Dernier point d’inquiétude de la préfecture : le concert, qui devait notamment réunir, en plus de Kery James, les rappeurs Médine et ceux du groupe Sniper. Un événement «susceptible d’attirer, par son caractère gratuit, un nombre significatif de spectateurs», écrit Laurent Nuñez, qui considère que «la procédure contradictoire n’a pas permis de démontrer que la sécurité du concert et de ses alentours avait été bien prise en compte par ses organisateurs en cas de débordements».

«L’interdiction de notre marche, comme celle de la conférence de Jean-Luc Mélenchon et Rima Hassan ce soir à Lille, sont le signe […] qu’un basculement est en cours. Il est plus que jamais vital que l’ensemble des organisations du mouvement social, comme toutes les consciences du pays, en prennent la mesure et s’organisent en conséquence. La question se pose à toutes et à tous : est-ce que nous souhaitons voir nos enfants grandir dans un Etat policier ?» s’interrogent Amal Bentounsi et Yessa Belkhodja dans un communiqué en réaction à l’arrêté préfectoral, qu’elles prévoient de contester devant la justice administrative.
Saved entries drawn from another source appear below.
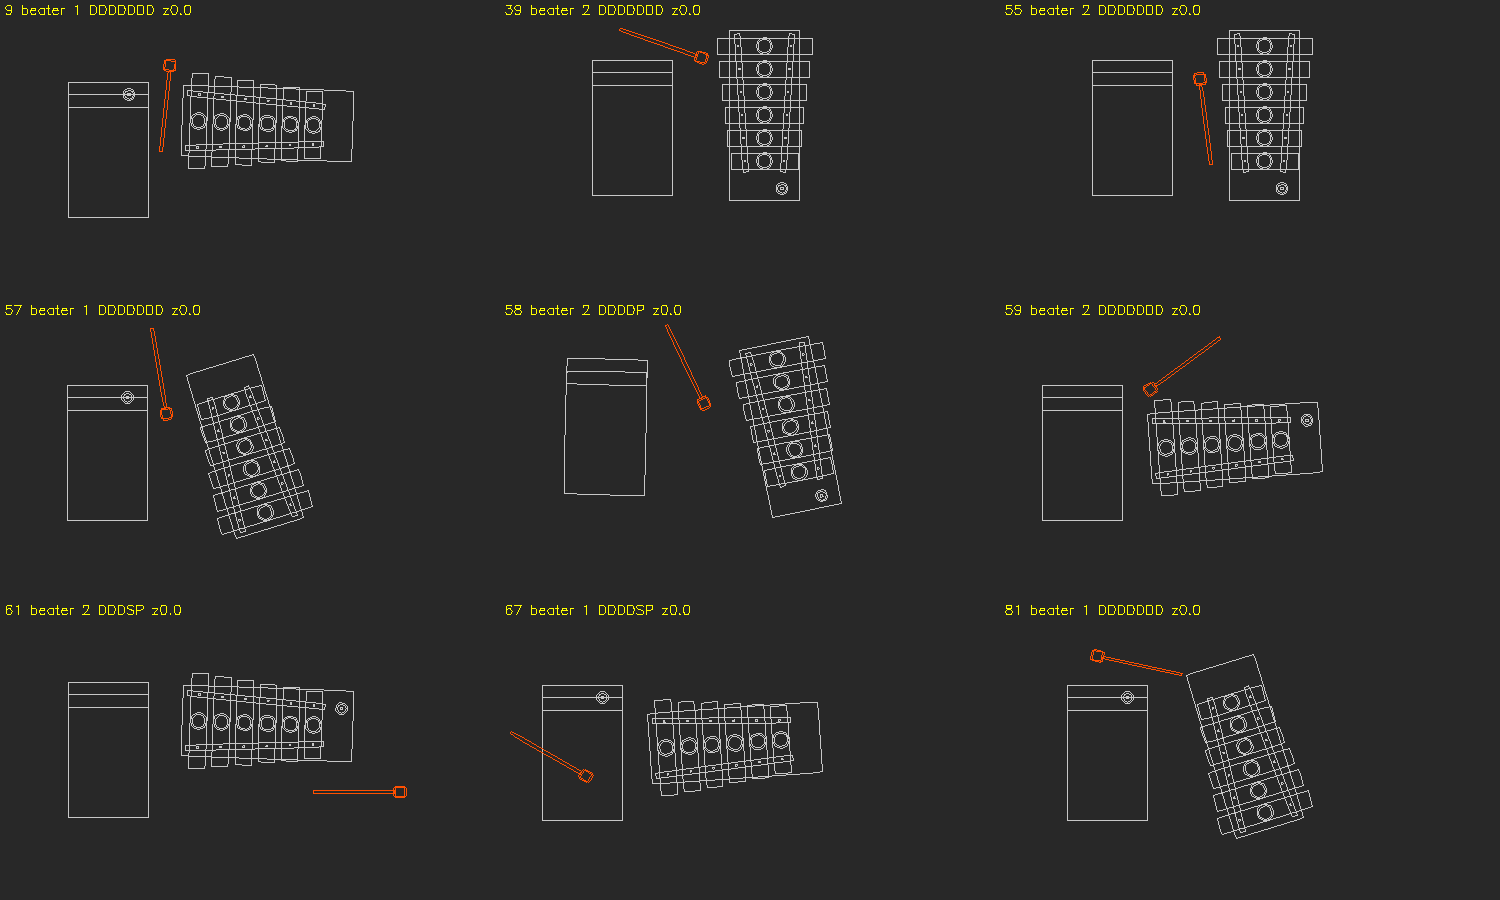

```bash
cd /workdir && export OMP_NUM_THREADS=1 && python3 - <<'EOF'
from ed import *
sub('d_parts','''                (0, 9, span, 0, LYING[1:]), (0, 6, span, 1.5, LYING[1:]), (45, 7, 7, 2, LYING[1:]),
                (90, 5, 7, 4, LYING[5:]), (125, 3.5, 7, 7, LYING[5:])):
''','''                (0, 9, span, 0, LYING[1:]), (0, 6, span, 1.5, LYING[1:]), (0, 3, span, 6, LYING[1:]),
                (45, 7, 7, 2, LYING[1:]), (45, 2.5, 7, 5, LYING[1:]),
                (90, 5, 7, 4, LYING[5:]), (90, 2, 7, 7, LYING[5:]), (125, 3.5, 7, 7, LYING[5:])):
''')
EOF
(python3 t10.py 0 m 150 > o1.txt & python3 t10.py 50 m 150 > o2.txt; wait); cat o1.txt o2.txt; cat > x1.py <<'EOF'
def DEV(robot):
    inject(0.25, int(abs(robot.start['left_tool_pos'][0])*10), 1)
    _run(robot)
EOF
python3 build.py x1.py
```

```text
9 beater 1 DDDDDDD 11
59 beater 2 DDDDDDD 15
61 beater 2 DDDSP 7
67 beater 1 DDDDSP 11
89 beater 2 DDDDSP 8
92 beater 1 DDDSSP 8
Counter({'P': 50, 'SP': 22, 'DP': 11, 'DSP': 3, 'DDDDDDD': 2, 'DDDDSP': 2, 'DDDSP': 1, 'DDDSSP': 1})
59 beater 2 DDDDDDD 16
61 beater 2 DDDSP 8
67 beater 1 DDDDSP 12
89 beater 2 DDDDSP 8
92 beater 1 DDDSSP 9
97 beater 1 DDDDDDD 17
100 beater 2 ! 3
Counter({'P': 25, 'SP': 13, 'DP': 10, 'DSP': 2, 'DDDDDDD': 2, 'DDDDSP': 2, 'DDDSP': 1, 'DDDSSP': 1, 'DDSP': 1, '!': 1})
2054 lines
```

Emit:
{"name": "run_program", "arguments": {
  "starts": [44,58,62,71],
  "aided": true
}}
Au cours d’une conférence de presse, jeudi matin, elles précisaient que leur manifestation avait pour but de dénoncer «les racismes en général que subissent nos enfants, qu’ils émanent de l’éducation nationale ou de la police». Au même moment, en écho aux révoltes des quartiers populaires consécutives à la mort de Nahel Merzouk l’été dernier et aux derniers drames impliquant des affrontements en jeunes, Gabriel Attal discourait sur le besoin d’autorité de la jeunesse, et promettait de durcir la répression de celles et ceux qui tenteraient de s’y soustraire, ou de sanctionner leurs parents. «Bien sûr qu’éduquer ses enfants est un devoir. Mais quand les parents ont des difficultés eux-mêmes, comment les aider ? Que fait l’Etat pour les accompagner ?» répondait Amal Bentounsi quand on l’interrogeait sur la position du Premier ministre. Et la militante d’ajouter : «Comment dire à nos enfants d’aimer un pays où l’on fait croire que tous les maux de la société sont le fait des musulmans, des banlieusards, des racisés ou des familles monoparentales ?»

Mise à jour à 17h42 : ajout d’un extrait du communiqué en réaction à l’arrêté préfectoral.